Chez les Métallos, M. Croteau s’est fait plus cinglant. «Nous sentons que les mines ne sont plus du tout en mode prévention, a-t-il lancé. L’AMQ se livre à des avocasseries et des enfantillages, alors que la vie des travailleurs est en jeu. Les minières doivent cesser leur boycott des comités de travail de la CNESST. Le bilan s’était justement amélioré au cours des 30 dernières années grâce à la prévention qui se fait en partenariat avec les employeurs et les représentants des travailleurs. Il ne faut pas revenir en arrière.»

Aucun boycott de l’AMQ

Pour sa part, la PDG de l’AMQ, Josée Méthot, s’est dite très surprise de la sortie des deux syndicats. Elle a assuré que l’AMQ et ses membres ne boycottaient aucunement les comités paritaires de la CNESST.

«Ce qui arrive, c’est que nous avons un dossier complexe en cours au Tribunal administratif du travail relatif à la méthode de soutirage minier sous chantier chargé ou en chargement. Comme celui-ci mobilise toutes nos ressources, nous ne pouvons malheureusement pas être présents ailleurs», a-t-elle expliqué, en entrevue.

Un bilan en constante amélioration

Ce dossier n’empêche toutefois pas l’AMQ de poursuivre sa vigilance en matière de santé et de sécurité du travail, a assuré Mme Méthot.

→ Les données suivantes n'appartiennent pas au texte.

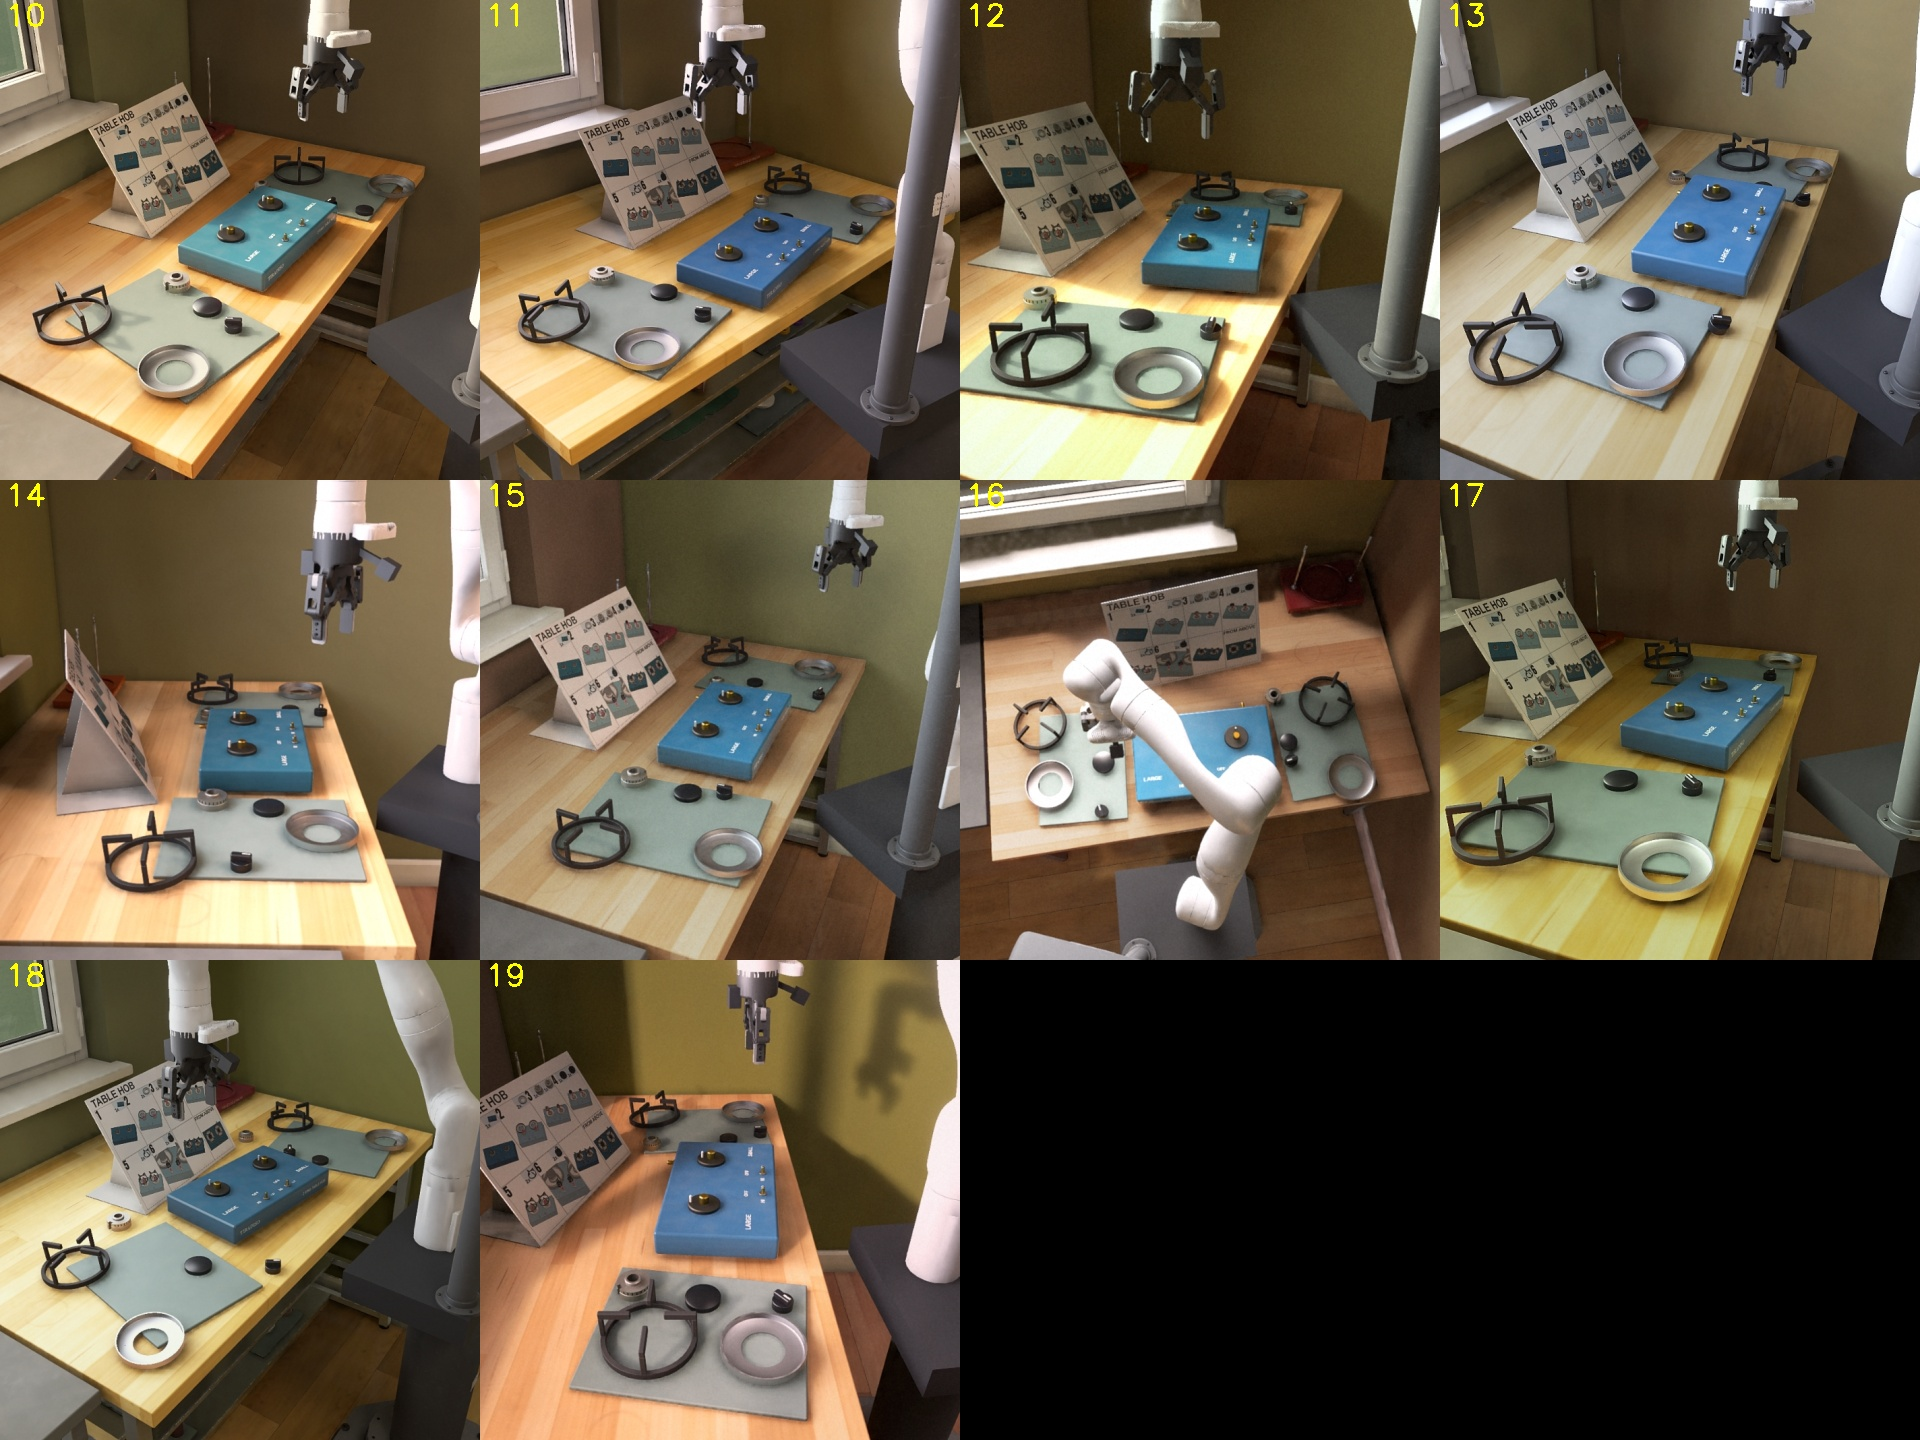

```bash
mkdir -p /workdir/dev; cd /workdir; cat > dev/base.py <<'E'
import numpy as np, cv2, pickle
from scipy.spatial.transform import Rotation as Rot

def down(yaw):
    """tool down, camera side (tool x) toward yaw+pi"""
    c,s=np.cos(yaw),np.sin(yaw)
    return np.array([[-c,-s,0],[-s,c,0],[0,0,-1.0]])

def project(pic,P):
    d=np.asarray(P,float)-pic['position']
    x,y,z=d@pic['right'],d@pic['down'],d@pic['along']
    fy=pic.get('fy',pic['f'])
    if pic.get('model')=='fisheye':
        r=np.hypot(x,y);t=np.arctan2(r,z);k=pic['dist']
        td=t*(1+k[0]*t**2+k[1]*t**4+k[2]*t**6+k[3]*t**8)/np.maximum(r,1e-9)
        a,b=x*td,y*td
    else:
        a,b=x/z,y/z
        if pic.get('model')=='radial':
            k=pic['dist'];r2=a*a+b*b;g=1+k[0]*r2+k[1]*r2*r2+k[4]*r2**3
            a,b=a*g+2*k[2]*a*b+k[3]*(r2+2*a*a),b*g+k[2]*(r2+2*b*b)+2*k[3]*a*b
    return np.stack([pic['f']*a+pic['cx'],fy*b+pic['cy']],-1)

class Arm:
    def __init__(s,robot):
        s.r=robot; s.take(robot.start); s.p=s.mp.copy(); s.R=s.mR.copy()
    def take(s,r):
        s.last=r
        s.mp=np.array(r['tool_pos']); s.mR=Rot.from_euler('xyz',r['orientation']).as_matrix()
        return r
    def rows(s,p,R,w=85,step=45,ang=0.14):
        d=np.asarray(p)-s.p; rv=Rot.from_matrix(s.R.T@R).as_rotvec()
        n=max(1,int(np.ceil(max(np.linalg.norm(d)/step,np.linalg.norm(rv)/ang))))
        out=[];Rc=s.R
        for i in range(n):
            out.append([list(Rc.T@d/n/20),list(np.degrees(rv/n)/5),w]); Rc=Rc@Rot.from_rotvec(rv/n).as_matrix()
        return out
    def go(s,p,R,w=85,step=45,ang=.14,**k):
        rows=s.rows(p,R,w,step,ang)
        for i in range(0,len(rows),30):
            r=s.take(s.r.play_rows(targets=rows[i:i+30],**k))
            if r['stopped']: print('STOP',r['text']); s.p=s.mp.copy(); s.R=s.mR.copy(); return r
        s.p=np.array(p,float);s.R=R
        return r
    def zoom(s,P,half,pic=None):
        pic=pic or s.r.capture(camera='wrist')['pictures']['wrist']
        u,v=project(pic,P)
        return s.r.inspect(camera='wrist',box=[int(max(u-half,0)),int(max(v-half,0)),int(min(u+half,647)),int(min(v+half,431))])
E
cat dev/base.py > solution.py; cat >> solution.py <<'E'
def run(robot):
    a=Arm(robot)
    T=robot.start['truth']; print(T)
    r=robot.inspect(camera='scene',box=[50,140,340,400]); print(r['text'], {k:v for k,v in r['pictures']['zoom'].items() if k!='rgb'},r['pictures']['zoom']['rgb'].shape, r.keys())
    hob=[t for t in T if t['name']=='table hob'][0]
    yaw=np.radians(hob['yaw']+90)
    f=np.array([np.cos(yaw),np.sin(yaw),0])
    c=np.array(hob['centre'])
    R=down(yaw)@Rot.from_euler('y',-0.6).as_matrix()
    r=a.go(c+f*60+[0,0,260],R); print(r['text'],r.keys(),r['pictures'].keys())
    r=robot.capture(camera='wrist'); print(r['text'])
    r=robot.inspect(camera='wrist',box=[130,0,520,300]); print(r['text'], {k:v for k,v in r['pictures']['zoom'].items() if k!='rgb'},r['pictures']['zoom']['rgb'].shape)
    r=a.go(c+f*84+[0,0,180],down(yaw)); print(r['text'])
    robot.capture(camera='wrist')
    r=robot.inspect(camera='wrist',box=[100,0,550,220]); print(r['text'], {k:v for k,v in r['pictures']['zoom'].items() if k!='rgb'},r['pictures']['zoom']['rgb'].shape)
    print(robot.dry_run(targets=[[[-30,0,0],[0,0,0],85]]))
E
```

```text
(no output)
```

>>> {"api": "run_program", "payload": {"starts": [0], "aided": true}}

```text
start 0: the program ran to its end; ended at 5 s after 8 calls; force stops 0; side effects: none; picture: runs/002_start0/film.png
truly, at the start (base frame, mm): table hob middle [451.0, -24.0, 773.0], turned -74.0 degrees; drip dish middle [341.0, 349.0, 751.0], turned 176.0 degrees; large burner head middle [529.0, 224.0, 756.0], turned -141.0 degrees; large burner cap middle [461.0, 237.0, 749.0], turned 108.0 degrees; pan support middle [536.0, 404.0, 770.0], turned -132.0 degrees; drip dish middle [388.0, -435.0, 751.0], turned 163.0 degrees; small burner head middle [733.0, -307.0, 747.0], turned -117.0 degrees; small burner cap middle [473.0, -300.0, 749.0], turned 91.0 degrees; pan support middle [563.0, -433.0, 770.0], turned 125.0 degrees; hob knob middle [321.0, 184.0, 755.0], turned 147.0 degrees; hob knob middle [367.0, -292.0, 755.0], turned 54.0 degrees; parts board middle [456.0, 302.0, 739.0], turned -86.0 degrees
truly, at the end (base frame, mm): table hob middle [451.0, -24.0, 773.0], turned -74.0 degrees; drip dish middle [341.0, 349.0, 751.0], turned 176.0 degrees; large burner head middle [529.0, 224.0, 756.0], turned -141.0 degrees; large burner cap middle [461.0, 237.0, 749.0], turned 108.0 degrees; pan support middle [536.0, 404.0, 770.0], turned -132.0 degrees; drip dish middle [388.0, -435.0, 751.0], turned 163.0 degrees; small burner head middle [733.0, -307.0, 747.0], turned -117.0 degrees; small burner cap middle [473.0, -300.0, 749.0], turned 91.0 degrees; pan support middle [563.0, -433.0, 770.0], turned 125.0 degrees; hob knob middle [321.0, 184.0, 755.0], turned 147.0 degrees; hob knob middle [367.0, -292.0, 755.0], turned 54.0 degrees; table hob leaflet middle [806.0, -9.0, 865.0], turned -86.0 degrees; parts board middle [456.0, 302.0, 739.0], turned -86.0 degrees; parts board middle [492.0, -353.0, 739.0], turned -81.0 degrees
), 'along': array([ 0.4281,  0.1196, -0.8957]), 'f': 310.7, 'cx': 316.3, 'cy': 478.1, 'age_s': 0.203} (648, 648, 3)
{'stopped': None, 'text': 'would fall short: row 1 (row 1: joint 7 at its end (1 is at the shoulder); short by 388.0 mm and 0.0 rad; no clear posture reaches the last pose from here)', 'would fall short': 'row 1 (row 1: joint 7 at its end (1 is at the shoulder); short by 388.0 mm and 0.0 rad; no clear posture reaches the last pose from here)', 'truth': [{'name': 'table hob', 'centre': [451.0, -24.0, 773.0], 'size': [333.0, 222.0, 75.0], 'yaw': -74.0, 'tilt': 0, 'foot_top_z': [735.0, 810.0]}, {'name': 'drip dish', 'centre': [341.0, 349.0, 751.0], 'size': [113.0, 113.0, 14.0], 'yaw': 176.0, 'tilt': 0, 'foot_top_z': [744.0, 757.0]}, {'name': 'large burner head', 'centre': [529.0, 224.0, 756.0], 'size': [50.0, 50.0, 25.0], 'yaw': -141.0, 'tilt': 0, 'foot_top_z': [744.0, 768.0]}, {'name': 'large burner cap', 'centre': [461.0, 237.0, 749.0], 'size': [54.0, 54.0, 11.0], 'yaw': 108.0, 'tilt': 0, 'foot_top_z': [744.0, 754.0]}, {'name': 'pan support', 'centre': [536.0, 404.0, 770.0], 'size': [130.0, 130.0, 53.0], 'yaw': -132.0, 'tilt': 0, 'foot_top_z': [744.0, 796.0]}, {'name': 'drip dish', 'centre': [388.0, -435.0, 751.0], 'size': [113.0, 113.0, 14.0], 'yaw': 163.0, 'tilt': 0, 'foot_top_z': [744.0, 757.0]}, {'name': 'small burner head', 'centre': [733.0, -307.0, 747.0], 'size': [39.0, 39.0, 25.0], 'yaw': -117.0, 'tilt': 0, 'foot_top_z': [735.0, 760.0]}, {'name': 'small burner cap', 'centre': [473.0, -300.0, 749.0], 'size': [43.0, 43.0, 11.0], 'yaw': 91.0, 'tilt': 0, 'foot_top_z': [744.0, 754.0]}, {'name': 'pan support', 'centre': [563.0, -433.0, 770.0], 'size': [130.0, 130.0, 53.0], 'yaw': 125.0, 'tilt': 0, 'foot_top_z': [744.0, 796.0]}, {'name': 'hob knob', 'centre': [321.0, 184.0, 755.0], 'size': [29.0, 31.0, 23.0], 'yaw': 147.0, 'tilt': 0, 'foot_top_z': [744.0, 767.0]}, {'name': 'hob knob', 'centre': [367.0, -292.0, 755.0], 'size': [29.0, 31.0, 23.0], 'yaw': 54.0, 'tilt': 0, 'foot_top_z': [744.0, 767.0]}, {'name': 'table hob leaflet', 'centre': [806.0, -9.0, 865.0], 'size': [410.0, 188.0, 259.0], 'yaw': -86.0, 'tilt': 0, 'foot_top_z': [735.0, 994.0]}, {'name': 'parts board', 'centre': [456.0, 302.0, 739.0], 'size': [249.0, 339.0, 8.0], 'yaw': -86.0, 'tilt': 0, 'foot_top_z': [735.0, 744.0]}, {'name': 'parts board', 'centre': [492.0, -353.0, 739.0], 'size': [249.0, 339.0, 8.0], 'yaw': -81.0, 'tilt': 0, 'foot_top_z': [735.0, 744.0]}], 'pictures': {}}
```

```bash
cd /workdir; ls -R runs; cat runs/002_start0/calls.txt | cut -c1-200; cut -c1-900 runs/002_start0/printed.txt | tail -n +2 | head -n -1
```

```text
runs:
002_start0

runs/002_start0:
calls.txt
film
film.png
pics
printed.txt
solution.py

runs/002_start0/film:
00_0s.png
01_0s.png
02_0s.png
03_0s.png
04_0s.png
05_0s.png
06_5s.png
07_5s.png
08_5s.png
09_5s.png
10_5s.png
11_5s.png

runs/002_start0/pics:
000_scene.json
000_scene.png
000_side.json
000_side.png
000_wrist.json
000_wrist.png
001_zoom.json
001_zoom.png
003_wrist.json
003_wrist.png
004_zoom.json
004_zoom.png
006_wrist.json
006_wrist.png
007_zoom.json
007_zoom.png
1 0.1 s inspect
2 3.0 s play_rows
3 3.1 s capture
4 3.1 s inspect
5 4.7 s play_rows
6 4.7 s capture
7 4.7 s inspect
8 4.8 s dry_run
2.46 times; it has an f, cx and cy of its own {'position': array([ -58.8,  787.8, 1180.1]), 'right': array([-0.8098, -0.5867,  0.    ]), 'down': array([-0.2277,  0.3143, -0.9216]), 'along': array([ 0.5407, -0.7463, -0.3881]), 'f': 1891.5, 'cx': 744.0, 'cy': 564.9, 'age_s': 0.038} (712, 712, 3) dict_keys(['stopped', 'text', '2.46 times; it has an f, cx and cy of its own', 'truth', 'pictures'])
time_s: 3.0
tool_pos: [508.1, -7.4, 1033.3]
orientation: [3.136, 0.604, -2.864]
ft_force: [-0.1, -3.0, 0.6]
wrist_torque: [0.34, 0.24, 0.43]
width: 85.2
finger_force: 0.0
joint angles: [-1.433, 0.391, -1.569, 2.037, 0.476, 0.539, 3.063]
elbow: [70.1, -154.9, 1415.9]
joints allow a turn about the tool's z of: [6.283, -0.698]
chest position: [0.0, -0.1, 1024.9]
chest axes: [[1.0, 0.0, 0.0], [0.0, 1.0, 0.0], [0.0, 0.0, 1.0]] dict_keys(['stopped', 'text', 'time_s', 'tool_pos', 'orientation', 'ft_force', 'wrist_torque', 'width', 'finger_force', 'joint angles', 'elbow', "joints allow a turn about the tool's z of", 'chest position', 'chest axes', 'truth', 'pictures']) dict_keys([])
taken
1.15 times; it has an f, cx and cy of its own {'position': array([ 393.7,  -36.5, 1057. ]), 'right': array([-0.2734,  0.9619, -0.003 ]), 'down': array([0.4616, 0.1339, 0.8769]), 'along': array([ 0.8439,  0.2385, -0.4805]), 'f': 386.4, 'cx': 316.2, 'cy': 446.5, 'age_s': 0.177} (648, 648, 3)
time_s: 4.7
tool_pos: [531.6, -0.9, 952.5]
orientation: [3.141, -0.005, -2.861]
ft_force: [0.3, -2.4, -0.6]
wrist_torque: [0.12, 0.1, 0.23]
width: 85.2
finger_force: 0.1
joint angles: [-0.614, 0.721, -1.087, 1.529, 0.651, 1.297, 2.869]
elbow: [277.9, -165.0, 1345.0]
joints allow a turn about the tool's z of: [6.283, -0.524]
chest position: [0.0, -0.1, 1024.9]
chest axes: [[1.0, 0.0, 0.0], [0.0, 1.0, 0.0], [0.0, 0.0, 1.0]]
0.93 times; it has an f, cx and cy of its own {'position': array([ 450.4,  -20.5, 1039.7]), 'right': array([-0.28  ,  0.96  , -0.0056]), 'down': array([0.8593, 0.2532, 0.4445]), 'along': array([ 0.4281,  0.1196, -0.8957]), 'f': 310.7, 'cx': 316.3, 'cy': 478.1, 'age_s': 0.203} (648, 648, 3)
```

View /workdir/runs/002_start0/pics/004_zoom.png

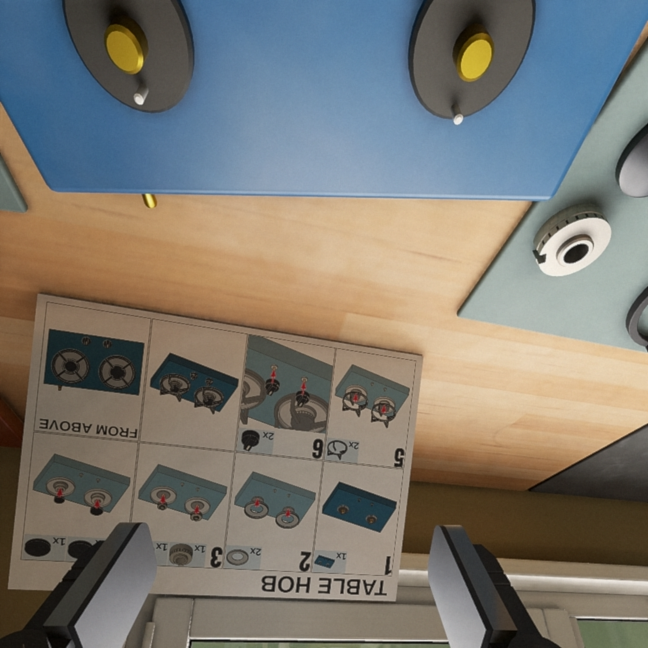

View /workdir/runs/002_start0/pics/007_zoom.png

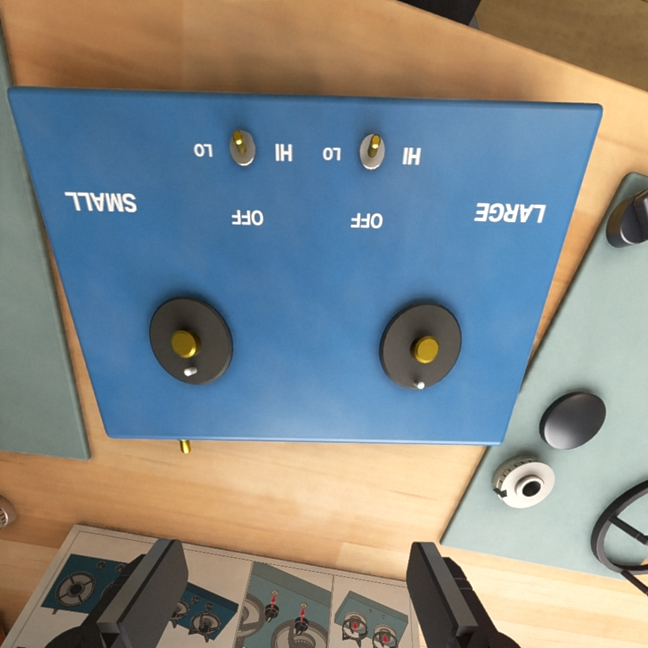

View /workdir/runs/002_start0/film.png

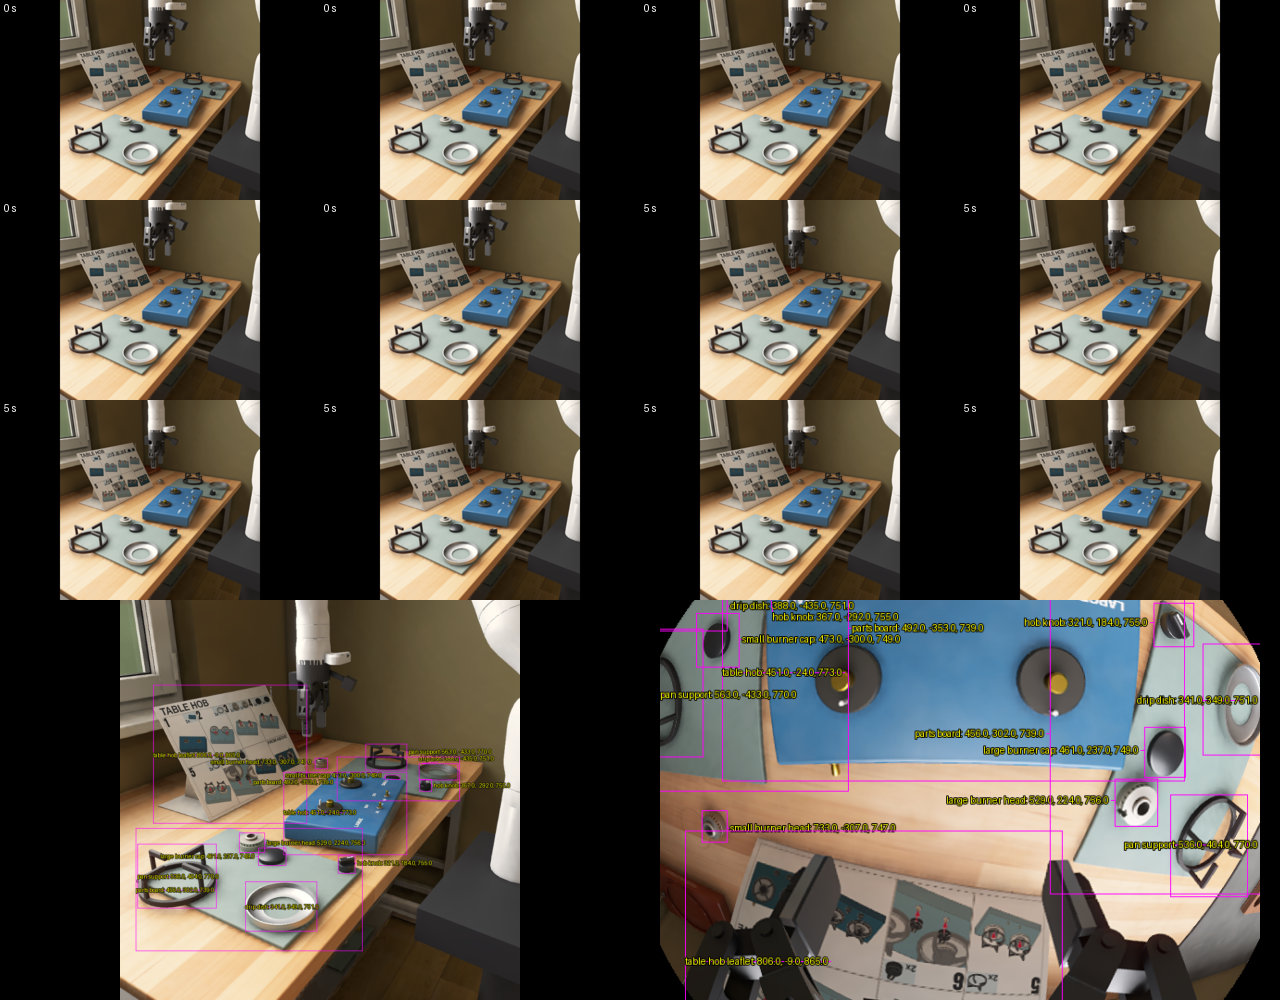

«Malgré ce que peuvent en dire les Métallos, nos statistiques continuent de s’améliorer, a-t-elle indiqué. Au cours des six premiers mois de 2017, le nombre d’événements dans les mines a été réduit de 22 %. Il n’en demeure pas moins qu’un accident, ça reste toujours un accident de trop. Mais il faut laisser les inspecteurs faire leur travail. Après, on appliquera les recommandations.»